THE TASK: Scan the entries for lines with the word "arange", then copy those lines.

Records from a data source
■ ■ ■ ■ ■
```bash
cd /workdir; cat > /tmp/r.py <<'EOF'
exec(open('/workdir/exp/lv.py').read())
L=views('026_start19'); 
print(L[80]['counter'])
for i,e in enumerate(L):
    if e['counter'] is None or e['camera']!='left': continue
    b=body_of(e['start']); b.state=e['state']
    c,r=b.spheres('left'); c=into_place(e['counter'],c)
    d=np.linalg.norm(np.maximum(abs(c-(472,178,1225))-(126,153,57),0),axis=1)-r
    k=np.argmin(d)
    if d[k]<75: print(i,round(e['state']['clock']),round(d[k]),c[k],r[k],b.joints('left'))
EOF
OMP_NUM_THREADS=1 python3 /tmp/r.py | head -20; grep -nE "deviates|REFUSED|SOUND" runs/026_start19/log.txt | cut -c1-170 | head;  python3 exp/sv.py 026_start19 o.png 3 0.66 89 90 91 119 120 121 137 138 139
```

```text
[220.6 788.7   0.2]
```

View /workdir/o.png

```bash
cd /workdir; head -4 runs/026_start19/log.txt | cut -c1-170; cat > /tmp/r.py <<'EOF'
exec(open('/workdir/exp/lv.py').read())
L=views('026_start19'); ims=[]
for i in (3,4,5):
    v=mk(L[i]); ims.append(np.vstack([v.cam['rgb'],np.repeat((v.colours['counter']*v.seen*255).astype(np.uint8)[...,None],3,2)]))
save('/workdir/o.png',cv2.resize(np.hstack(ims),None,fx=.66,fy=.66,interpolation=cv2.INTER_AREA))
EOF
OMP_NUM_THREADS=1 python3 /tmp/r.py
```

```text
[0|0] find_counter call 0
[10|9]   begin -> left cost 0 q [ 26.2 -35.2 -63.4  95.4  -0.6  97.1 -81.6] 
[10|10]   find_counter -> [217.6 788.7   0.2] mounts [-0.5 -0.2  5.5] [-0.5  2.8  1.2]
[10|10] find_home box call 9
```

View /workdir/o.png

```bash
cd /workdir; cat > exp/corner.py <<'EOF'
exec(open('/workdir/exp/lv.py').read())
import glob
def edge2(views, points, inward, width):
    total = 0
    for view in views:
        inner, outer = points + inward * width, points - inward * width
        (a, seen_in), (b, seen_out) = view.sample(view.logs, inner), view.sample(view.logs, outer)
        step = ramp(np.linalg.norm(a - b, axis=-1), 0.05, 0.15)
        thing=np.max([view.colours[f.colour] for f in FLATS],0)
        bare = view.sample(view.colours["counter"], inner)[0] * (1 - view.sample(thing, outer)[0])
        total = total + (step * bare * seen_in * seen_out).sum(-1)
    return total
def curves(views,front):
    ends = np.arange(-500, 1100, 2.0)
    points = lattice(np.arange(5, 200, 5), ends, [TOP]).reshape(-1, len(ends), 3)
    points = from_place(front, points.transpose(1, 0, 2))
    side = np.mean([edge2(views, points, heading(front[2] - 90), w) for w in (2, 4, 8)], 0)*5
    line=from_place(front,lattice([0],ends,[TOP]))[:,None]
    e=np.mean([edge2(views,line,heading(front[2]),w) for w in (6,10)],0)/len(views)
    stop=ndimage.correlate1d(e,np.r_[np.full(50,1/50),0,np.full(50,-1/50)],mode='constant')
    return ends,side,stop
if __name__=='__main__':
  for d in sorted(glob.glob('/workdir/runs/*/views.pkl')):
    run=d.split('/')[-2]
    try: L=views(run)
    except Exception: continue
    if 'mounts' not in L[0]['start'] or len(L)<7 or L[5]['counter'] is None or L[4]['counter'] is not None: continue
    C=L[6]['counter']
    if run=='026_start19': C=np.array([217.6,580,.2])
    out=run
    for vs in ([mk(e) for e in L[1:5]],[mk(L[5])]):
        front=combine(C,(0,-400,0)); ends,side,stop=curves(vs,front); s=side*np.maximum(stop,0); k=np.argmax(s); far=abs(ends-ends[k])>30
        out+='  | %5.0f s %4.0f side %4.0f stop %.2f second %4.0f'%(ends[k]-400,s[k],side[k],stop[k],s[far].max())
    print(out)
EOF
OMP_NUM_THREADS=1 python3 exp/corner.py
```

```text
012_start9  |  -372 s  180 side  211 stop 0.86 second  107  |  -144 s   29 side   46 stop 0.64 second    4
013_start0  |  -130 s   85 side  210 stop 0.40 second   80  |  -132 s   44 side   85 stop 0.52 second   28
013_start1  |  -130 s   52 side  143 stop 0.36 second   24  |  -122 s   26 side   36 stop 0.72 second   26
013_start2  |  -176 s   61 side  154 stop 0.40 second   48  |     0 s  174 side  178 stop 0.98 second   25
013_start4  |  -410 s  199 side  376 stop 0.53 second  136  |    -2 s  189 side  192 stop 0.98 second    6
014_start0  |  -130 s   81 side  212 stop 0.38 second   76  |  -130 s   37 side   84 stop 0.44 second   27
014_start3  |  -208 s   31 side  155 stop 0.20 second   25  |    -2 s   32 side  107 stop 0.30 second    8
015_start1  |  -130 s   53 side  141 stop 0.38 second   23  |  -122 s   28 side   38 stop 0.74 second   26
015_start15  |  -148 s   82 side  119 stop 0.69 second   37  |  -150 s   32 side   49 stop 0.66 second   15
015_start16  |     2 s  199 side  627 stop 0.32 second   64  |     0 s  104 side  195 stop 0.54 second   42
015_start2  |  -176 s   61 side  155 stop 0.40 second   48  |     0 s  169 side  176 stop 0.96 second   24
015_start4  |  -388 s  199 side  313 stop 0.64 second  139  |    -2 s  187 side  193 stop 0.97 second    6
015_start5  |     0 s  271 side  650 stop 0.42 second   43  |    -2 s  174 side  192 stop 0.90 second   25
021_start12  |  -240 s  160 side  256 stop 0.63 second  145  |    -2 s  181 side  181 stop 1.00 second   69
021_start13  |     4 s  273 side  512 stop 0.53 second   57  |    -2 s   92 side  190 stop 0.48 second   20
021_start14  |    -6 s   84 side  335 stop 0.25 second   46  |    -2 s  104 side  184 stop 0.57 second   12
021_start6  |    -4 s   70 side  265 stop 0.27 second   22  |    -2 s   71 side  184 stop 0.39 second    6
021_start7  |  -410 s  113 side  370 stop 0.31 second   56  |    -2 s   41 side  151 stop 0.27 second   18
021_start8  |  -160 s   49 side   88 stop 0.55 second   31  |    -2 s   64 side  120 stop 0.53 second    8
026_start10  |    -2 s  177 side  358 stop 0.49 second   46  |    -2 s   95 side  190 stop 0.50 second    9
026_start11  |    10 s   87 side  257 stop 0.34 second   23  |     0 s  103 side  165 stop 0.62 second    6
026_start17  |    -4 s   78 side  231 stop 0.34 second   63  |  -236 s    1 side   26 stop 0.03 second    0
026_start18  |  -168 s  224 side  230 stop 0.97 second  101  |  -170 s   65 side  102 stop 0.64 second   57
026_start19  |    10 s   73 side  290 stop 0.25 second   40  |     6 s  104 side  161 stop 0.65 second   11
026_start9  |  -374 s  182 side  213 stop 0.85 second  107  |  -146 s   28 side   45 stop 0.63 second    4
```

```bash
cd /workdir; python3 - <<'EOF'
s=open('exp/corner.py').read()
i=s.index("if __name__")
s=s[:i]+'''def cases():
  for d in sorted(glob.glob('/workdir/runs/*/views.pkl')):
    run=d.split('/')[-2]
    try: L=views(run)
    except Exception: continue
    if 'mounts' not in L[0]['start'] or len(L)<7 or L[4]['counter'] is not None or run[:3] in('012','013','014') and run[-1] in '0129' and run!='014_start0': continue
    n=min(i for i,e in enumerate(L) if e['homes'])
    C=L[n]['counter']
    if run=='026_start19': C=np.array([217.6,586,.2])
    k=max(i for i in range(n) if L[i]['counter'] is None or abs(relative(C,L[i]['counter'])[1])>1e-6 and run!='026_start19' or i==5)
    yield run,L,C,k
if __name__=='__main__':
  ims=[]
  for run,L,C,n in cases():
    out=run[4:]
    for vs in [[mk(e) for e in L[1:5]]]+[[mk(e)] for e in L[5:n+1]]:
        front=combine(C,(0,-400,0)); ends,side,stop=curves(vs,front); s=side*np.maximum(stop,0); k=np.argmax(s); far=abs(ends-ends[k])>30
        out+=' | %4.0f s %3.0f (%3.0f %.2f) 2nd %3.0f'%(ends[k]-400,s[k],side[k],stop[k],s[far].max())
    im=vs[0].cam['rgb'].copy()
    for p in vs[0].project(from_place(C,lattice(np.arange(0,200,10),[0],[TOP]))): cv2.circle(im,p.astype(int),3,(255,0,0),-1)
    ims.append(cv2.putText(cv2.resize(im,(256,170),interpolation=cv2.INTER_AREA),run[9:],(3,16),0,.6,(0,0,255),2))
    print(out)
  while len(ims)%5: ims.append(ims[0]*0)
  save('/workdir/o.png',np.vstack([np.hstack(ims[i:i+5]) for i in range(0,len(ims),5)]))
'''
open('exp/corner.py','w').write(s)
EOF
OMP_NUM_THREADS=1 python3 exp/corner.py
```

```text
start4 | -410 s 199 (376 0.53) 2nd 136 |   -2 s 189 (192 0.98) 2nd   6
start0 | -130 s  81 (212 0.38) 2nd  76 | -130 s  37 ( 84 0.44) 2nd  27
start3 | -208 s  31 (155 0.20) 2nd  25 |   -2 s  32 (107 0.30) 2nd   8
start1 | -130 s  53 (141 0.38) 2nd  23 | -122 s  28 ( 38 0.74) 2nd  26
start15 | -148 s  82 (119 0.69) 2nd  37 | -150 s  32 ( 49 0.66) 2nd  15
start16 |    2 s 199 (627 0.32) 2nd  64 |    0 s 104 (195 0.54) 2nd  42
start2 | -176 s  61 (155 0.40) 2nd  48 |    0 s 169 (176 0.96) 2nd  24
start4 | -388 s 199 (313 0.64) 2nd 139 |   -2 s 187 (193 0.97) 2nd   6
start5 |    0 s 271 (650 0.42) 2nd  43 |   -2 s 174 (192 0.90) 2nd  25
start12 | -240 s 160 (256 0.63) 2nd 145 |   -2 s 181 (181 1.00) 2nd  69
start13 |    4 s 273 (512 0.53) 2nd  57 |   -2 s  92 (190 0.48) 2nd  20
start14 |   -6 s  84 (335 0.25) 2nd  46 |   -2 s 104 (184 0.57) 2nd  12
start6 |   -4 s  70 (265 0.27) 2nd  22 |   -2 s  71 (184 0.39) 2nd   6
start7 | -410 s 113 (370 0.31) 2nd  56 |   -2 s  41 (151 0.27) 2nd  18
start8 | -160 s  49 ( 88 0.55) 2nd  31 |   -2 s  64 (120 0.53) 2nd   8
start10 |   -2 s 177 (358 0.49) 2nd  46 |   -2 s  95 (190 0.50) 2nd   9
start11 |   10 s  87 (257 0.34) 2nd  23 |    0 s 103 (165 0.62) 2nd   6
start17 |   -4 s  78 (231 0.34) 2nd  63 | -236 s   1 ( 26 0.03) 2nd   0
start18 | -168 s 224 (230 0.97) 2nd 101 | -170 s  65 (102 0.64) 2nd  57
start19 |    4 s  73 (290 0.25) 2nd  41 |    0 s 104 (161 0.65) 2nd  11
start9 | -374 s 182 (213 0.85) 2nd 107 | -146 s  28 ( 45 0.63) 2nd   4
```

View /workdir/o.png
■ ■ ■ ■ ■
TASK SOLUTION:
    ends = np.arange(-500, 1100, 2.0)
    points = lattice(np.arange(5, 200, 5), ends, [TOP]).reshape(-1, len(ends), 3)
    for p in vs[0].project(from_place(C,lattice(np.arange(0,200,10),[0],[TOP]))): cv2.circle(im,p.astype(int),3,(255,0,0),-1)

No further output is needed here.